Is covering our grey hairs a symbolic act, a psychological way to slow down or stop our life stage transition from youth to middle-age, or middle-age to elder?

Hair product companies and advertisers hire models and celebrities to encourage dyeing, covering, and concealing grey hair. Concealing our grey hair is more than just hair though, isn’t it really about concealing our age and concealing our authentic selves?

What messages do these hair product companies and advertisers send? That if we have grey hair, we won’t look sexy, be sexy, feel sexy, be attractive, feel attractive, be admired, be beautiful, be sexual, be happy, be successful, etc. Isn’t this ageism?

Actually it’s a very personal question: What makes you feel attractive, beautiful, desirable and sexual, without any outside influence(rs)?

Turns out that fifty shades of grey hair is also about sex and challenging the myths of sexuality as we age.

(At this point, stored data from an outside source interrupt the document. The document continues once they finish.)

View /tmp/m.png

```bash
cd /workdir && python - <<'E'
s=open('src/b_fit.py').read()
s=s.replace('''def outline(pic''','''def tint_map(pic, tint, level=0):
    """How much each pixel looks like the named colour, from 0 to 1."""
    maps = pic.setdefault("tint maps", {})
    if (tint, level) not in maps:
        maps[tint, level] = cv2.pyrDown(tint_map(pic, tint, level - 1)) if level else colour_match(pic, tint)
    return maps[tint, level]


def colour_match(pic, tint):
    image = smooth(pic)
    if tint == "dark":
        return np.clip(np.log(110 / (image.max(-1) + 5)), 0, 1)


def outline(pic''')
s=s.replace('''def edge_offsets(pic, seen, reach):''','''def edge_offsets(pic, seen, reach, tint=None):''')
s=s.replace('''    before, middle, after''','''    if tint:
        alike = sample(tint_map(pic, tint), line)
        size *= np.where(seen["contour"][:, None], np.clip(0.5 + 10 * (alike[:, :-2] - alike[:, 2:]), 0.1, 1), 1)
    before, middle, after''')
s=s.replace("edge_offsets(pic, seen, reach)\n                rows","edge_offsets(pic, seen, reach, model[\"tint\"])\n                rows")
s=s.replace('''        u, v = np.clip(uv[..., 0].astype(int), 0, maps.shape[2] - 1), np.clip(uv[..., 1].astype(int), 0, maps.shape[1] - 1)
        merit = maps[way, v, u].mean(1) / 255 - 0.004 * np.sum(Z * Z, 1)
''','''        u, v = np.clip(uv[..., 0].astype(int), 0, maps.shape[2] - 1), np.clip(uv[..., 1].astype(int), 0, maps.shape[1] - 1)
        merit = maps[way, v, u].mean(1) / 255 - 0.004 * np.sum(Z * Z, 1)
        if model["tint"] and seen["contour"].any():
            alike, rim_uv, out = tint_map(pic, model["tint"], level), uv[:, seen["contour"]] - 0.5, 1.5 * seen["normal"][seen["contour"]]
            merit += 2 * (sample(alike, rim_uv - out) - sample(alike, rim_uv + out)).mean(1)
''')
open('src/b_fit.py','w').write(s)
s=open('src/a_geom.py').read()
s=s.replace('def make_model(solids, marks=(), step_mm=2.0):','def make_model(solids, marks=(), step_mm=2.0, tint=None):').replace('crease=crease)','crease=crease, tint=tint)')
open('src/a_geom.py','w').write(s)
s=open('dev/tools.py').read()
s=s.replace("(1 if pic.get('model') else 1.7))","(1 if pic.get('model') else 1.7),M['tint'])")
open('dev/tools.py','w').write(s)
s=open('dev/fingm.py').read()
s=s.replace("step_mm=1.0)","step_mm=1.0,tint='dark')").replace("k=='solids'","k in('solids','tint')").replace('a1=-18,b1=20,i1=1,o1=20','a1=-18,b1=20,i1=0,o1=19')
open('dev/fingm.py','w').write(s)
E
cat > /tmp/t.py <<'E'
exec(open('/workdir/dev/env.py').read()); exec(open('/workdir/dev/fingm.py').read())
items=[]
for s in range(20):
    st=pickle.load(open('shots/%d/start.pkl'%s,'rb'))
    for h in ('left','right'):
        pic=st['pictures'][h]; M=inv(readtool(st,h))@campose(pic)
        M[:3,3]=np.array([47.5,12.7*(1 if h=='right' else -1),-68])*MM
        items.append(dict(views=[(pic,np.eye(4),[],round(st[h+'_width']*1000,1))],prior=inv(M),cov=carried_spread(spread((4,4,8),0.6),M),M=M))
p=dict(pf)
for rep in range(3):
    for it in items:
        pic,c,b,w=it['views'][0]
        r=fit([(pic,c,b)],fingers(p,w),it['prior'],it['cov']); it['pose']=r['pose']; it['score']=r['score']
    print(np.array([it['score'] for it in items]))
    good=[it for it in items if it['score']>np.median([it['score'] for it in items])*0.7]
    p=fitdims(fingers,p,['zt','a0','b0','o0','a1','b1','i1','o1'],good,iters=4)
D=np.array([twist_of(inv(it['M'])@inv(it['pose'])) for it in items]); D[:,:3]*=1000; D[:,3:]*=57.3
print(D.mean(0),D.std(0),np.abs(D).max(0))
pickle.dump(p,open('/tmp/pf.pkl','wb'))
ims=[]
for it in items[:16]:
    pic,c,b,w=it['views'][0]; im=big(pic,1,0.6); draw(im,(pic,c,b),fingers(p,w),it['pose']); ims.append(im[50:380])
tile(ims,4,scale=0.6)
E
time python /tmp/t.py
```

I’ve been looking around for middle aged women who are authentic, open and transparent about their age and aging, allowing their grey hair to show. It takes courage to be authentic and transparent about oneself at any age, and especially if there are potential career, financial, or relationship consequences.

Here is my wish list for those of us who have or will have grey hair:

I wish hair and beauty product companies would create shampoos and conditioners that help us nourish and care for our beautiful grey hair.

I wish hair salons would offer more options for classy, funky and stunning haircuts for women with grey hair.

I wish hair product companies and hair salons would help us reveal our grey hair instead of conceal it, especially as it grows in.

I wish hair stylists, hair colour technicians, and make-up artists would be comfortable revealing their own grey hair.

I wish hair-care and beauty industry would spend money and research helping us age healthfully and positively with our grey hair.